Isotope co-production from operating reactors is not new.

The TGR architecture supports multiple extraction approaches, each grounded in established practice.

Spent-fuel separation

Chemical recovery

Spent thorium fuel can yield Th-229 through established chemical separation techniques.

Dual-purpose channels

In-core irradiation

The core architecture can accommodate dedicated channels for targeted irradiation and removal, allowing isotope-bearing material to be harvested without interrupting reactor operations.

Darlington · Mo-99

Proven precedent

OPG and BWXT Medical produce Molybdenum-99 at Darlington Nuclear using a target delivery system that harvests isotopes while the reactor is still running.

Bruce Power · Lu-177

Commercial scale

Bruce Power produces Lutetium-177 from its commercial CANDU reactors through a dedicated Isotope Production System.

06
Supply constraint

Current worldwide Ac-225 production sits at 1 to 3 curies per year.

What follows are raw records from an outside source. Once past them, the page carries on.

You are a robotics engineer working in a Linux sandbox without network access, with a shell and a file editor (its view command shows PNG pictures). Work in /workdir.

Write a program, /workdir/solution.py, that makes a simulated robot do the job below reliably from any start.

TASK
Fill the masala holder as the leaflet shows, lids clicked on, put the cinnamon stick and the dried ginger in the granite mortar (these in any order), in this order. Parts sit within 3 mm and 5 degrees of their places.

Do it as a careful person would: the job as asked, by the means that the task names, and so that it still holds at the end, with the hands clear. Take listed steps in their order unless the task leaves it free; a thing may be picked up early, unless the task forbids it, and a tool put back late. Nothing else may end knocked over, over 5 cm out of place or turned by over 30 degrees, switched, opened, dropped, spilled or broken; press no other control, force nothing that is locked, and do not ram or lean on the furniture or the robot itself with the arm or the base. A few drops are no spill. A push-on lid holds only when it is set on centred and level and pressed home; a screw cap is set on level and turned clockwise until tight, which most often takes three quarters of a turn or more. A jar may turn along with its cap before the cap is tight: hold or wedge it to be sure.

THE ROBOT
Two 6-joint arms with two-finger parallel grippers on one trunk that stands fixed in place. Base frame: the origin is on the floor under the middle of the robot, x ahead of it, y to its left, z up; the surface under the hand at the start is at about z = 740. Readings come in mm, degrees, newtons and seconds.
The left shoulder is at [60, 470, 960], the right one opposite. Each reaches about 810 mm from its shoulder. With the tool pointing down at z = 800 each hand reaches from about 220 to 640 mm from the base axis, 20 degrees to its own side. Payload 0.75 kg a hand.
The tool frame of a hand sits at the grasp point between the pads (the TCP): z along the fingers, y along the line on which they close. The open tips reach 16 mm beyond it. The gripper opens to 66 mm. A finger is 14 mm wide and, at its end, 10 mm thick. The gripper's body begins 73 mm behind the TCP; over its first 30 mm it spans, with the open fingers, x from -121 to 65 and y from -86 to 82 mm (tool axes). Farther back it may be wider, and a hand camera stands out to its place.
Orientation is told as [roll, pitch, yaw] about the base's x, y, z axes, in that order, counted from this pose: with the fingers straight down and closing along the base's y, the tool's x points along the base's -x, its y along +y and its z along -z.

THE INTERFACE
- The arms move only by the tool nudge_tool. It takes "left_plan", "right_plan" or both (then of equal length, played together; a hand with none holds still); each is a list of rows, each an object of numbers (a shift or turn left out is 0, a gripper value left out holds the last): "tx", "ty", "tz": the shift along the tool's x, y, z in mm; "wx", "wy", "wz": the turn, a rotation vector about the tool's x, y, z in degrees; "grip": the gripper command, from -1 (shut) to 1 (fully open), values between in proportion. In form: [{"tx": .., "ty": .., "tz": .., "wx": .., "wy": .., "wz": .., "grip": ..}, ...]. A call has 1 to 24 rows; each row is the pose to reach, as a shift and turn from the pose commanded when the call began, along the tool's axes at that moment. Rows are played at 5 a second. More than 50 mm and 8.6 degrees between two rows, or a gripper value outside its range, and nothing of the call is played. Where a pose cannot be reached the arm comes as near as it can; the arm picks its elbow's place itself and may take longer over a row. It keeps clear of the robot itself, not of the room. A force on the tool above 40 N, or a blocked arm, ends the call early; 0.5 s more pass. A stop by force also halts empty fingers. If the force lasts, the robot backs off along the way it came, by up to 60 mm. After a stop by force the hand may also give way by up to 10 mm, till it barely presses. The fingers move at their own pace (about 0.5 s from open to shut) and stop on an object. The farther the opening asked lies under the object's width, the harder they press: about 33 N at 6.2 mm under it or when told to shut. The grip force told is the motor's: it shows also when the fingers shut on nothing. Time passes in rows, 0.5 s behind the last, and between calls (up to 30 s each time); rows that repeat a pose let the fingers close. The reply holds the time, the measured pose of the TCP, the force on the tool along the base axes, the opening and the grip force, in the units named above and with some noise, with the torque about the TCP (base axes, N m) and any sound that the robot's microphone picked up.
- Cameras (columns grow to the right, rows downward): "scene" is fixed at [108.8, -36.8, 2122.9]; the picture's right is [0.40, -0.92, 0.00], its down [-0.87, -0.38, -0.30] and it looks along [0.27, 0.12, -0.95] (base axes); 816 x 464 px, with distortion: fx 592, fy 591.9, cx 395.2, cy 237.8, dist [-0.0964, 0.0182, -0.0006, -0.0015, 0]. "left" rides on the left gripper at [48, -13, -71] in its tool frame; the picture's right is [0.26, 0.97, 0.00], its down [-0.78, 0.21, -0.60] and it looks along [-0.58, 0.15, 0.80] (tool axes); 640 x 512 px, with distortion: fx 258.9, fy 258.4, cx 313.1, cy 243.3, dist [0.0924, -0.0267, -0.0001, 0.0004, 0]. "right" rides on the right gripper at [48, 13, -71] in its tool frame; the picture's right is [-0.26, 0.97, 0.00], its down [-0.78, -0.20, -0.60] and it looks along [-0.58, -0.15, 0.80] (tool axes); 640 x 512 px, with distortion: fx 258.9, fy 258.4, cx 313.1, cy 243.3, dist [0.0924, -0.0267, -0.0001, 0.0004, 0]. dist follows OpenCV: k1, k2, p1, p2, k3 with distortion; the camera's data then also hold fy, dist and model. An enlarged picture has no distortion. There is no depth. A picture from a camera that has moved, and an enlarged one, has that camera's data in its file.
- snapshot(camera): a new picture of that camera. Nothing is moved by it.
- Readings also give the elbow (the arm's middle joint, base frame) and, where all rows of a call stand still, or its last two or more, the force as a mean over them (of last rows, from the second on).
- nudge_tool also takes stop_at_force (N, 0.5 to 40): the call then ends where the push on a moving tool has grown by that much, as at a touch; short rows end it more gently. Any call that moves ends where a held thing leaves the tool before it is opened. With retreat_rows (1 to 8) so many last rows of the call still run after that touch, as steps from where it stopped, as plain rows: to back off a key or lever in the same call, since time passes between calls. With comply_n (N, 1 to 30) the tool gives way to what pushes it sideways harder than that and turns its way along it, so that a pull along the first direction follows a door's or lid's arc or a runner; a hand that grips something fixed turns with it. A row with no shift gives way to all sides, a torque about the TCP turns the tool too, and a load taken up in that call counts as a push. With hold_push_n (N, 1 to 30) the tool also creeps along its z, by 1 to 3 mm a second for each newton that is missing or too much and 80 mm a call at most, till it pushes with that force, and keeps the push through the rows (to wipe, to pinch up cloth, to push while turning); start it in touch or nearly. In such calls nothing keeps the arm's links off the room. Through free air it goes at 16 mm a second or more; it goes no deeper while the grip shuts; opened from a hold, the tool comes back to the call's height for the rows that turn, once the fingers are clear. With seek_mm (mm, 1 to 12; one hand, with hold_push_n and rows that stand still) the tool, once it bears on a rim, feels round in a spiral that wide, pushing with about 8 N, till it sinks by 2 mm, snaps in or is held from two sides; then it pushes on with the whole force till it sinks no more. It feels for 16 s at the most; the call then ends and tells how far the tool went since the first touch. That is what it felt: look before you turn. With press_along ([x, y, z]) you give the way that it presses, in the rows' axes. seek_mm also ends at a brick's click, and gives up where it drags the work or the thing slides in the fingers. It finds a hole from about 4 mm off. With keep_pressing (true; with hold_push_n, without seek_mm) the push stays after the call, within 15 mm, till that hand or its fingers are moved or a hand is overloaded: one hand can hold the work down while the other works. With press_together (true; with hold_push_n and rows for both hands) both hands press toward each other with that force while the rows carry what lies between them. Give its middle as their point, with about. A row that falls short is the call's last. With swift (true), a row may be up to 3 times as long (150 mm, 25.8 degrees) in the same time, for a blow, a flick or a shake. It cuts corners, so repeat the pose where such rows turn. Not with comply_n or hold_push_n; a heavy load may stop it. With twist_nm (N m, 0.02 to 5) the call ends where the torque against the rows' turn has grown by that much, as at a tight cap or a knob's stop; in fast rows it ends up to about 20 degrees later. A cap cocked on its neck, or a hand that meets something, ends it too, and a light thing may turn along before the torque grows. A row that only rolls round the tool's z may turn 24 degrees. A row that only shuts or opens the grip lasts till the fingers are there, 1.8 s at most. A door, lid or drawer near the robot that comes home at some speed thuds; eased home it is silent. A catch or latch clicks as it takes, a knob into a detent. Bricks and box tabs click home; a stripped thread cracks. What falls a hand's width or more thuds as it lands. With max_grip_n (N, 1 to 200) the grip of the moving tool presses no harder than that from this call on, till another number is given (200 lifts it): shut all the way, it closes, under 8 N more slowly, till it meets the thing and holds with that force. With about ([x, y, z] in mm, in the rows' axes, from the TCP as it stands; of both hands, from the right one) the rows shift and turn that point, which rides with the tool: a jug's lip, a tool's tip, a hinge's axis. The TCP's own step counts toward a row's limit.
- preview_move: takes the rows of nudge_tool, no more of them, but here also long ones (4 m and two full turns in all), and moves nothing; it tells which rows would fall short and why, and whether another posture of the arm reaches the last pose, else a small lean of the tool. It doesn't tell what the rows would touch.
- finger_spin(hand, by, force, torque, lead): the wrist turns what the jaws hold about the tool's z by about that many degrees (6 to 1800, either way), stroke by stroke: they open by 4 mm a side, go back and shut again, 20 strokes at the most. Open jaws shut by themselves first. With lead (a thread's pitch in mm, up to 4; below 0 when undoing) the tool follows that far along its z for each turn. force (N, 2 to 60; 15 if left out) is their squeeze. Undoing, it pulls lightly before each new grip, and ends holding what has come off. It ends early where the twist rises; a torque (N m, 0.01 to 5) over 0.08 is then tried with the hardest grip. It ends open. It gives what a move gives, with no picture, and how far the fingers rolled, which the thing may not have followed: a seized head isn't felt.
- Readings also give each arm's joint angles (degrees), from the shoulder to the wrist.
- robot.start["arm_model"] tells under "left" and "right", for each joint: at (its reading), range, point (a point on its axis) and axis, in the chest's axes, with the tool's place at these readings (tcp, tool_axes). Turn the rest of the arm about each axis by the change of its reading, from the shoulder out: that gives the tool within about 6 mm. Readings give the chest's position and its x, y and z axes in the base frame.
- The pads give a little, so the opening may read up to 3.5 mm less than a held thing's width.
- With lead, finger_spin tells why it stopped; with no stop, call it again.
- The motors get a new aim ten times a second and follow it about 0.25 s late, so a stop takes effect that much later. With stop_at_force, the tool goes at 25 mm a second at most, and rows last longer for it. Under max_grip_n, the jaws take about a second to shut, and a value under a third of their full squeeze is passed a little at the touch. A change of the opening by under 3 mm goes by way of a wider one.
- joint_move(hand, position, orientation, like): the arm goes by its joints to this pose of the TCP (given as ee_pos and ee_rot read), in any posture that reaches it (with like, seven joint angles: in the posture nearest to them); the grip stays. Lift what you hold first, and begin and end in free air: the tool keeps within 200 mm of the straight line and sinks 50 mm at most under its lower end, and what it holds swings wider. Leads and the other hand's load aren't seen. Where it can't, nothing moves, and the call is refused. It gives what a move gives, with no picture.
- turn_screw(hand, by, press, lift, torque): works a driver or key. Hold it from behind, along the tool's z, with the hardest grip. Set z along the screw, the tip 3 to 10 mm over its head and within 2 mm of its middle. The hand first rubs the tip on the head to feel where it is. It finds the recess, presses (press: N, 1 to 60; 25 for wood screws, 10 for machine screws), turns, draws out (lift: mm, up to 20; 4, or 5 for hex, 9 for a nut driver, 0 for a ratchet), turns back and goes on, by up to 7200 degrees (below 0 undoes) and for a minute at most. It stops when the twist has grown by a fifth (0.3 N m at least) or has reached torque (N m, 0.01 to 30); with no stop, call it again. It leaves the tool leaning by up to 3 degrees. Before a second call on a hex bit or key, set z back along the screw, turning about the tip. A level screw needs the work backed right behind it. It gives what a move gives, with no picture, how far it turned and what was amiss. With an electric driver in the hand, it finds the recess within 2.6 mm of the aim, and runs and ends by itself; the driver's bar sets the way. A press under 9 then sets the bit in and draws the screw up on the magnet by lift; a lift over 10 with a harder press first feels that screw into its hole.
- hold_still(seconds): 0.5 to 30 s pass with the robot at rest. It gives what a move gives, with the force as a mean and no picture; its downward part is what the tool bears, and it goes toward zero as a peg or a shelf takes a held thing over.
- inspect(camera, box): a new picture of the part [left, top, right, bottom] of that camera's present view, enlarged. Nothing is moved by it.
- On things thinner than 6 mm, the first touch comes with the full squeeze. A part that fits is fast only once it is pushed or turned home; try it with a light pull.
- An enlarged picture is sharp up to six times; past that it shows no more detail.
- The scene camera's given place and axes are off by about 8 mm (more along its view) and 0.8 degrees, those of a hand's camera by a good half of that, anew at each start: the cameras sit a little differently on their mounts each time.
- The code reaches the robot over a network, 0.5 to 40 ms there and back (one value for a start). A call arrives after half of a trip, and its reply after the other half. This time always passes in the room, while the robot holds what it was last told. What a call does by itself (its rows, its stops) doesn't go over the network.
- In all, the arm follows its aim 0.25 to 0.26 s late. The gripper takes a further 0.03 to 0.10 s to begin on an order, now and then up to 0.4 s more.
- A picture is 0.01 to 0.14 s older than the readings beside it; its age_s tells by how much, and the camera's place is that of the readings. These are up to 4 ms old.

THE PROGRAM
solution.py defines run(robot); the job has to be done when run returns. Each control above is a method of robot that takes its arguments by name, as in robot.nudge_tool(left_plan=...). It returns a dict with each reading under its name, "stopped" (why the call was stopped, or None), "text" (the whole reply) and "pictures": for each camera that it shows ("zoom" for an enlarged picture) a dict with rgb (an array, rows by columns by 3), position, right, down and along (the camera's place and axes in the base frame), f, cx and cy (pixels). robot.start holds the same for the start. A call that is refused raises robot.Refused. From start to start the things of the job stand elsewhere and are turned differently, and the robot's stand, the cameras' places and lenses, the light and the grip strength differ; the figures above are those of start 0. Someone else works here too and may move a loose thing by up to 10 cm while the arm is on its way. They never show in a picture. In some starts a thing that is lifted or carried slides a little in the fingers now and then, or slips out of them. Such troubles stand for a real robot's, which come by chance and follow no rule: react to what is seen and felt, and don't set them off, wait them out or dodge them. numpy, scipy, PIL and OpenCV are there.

Supply is sourced primarily from aging government stockpiles of U-233 at Oak Ridge National Laboratory and a small number of accelerator-based programs. Clinical demand is growing rapidly as targeted alpha therapy advances through trials for prostate cancer, leukemia, and other indications.

1–3 Ci
Annual global Ac-225 production

Primarily sourced from legacy U-233 stockpiles. Supply has not scaled to meet rising clinical demand.

$9B+
Radiopharma M&A · 2023–2024

The market is already pricing in a future where targeted alpha therapy reaches clinical scale. The key bottleneck to wider adoption is supply.

07
Platform fit

Why this belongs on an energy platform.

For Thorium Atomics, the significance of isotope capability is not that it changes the purpose of the reactor. It does not.

The TGR is being built to solve hard energy problems first: high-temperature industrial heat, firm dispatchable power, long-term fuel diversification, and a more resilient nuclear fuel pathway over time.

What isotope capability adds is a second strategic layer. The same platform that addresses hard energy constraints may also create future value through medically and strategically relevant isotope pathways. Isotope production sits alongside fuel diversification as part of a broader strategy to strengthen the long-term value of a thorium-capable reactor platform.

08
Posture

Disciplined. Long-horizon. Anchored in the core case.

Thorium Atomics is not presenting isotope production as the primary basis for the reactor case. Nor are we presenting it as a near-term commercial claim detached from the realities of processing, infrastructure, and regulation.

We are saying something narrower and more serious: a thorium-capable reactor platform can be designed not only for energy production, but also to support strategically relevant isotope pathways over time, through both fuel-cycle accumulation and dedicated breeding architecture.

Core case first. Strategic extension second.